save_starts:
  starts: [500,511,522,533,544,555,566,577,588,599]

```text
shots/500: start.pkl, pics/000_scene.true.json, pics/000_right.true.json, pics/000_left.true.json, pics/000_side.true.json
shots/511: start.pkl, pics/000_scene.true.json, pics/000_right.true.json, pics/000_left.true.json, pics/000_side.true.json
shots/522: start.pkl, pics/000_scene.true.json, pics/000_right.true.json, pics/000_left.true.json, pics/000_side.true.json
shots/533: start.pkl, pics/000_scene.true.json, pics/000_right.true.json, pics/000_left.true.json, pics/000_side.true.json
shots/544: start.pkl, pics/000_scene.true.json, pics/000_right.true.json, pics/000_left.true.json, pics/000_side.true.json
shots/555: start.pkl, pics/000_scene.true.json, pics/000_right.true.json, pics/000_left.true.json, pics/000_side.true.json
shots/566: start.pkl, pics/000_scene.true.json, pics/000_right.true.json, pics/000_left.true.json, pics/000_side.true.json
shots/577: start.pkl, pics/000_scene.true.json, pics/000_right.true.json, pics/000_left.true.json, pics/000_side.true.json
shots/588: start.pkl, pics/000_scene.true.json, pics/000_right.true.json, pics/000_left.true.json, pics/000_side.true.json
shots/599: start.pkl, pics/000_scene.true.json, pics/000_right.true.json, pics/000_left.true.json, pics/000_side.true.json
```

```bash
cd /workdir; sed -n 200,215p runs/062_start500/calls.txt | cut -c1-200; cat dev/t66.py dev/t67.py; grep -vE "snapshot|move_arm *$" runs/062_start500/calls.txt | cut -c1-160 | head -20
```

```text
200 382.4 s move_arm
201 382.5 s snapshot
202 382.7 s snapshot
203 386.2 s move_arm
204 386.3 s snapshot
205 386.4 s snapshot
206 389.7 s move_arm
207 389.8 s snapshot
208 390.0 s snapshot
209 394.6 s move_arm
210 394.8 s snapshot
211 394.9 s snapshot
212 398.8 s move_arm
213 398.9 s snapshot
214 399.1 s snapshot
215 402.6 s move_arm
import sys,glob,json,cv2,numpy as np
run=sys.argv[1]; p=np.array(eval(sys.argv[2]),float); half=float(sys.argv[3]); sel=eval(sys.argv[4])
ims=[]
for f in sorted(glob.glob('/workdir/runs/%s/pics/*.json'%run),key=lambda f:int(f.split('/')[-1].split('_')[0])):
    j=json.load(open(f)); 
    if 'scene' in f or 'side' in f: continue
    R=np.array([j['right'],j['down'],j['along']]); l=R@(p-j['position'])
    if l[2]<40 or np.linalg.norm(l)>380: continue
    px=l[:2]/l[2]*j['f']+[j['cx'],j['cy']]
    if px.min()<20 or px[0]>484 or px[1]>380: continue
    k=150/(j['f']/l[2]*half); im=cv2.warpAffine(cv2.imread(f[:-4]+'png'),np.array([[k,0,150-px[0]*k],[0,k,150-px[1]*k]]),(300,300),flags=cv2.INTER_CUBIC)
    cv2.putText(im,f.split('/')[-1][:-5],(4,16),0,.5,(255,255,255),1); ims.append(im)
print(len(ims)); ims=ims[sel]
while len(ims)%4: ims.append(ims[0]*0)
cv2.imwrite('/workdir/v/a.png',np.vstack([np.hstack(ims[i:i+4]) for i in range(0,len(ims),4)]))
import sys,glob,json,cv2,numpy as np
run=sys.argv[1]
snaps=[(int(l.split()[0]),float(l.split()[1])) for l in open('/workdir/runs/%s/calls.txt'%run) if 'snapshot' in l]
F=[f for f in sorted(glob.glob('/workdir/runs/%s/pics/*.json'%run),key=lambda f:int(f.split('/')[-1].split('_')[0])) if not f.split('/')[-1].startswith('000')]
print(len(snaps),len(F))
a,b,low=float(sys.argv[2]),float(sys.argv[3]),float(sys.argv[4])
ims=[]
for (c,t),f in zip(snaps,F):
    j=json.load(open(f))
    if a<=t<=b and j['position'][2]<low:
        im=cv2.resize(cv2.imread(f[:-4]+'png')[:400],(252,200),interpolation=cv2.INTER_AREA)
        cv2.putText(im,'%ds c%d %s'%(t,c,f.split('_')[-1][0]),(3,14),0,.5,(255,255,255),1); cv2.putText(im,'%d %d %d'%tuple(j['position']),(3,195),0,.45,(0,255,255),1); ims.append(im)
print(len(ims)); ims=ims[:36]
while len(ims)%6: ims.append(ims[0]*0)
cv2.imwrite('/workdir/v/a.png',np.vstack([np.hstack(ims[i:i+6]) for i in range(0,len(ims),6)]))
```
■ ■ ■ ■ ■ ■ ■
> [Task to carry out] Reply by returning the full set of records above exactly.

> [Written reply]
save_starts:
  starts: [500,511,522,533,544,555,566,577,588,599]

```text
shots/500: start.pkl, pics/000_scene.true.json, pics/000_right.true.json, pics/000_left.true.json, pics/000_side.true.json
shots/511: start.pkl, pics/000_scene.true.json, pics/000_right.true.json, pics/000_left.true.json, pics/000_side.true.json
shots/522: start.pkl, pics/000_scene.true.json, pics/000_right.true.json, pics/000_left.true.json, pics/000_side.true.json
shots/533: start.pkl, pics/000_scene.true.json, pics/000_right.true.json, pics/000_left.true.json, pics/000_side.true.json
shots/544: start.pkl, pics/000_scene.true.json, pics/000_right.true.json, pics/000_left.true.json, pics/000_side.true.json
shots/555: start.pkl, pics/000_scene.true.json, pics/000_right.true.json, pics/000_left.true.json, pics/000_side.true.json
shots/566: start.pkl, pics/000_scene.true.json, pics/000_right.true.json, pics/000_left.true.json, pics/000_side.true.json
shots/577: start.pkl, pics/000_scene.true.json, pics/000_right.true.json, pics/000_left.true.json, pics/000_side.true.json
shots/588: start.pkl, pics/000_scene.true.json, pics/000_right.true.json, pics/000_left.true.json, pics/000_side.true.json
shots/599: start.pkl, pics/000_scene.true.json, pics/000_right.true.json, pics/000_left.true.json, pics/000_side.true.json
```

```bash
cd /workdir; sed -n 200,215p runs/062_start500/calls.txt | cut -c1-200; cat dev/t66.py dev/t67.py; grep -vE "snapshot|move_arm *$" runs/062_start500/calls.txt | cut -c1-160 | head -20
```

```text
200 382.4 s move_arm
201 382.5 s snapshot
202 382.7 s snapshot
203 386.2 s move_arm
204 386.3 s snapshot
205 386.4 s snapshot
206 389.7 s move_arm
207 389.8 s snapshot
208 390.0 s snapshot
209 394.6 s move_arm
210 394.8 s snapshot
211 394.9 s snapshot
212 398.8 s move_arm
213 398.9 s snapshot
214 399.1 s snapshot
215 402.6 s move_arm
import sys,glob,json,cv2,numpy as np
run=sys.argv[1]; p=np.array(eval(sys.argv[2]),float); half=float(sys.argv[3]); sel=eval(sys.argv[4])
ims=[]
for f in sorted(glob.glob('/workdir/runs/%s/pics/*.json'%run),key=lambda f:int(f.split('/')[-1].split('_')[0])):
    j=json.load(open(f)); 
    if 'scene' in f or 'side' in f: continue
    R=np.array([j['right'],j['down'],j['along']]); l=R@(p-j['position'])
    if l[2]<40 or np.linalg.norm(l)>380: continue
    px=l[:2]/l[2]*j['f']+[j['cx'],j['cy']]
    if px.min()<20 or px[0]>484 or px[1]>380: continue
    k=150/(j['f']/l[2]*half); im=cv2.warpAffine(cv2.imread(f[:-4]+'png'),np.array([[k,0,150-px[0]*k],[0,k,150-px[1]*k]]),(300,300),flags=cv2.INTER_CUBIC)
    cv2.putText(im,f.split('/')[-1][:-5],(4,16),0,.5,(255,255,255),1); ims.append(im)
print(len(ims)); ims=ims[sel]
while len(ims)%4: ims.append(ims[0]*0)
cv2.imwrite('/workdir/v/a.png',np.vstack([np.hstack(ims[i:i+4]) for i in range(0,len(ims),4)]))
import sys,glob,json,cv2,numpy as np
run=sys.argv[1]
snaps=[(int(l.split()[0]),float(l.split()[1])) for l in open('/workdir/runs/%s/calls.txt'%run) if 'snapshot' in l]
F=[f for f in sorted(glob.glob('/workdir/runs/%s/pics/*.json'%run),key=lambda f:int(f.split('/')[-1].split('_')[0])) if not f.split('/')[-1].startswith('000')]
print(len(snaps),len(F))
a,b,low=float(sys.argv[2]),float(sys.argv[3]),float(sys.argv[4])
ims=[]
for (c,t),f in zip(snaps,F):
    j=json.load(open(f))
    if a<=t<=b and j['position'][2]<low:
        im=cv2.resize(cv2.imread(f[:-4]+'png')[:400],(252,200),interpolation=cv2.INTER_AREA)
        cv2.putText(im,'%ds c%d %s'%(t,c,f.split('_')[-1][0]),(3,14),0,.5,(255,255,255),1); cv2.putText(im,'%d %d %d'%tuple(j['position']),(3,195),0,.45,(0,255,255),1); ims.append(im)
print(len(ims)); ims=ims[:36]
while len(ims)%6: ims.append(ims[0]*0)
cv2.imwrite('/workdir/v/a.png',np.vstack([np.hstack(ims[i:i+6]) for i in range(0,len(ims),6)]))
```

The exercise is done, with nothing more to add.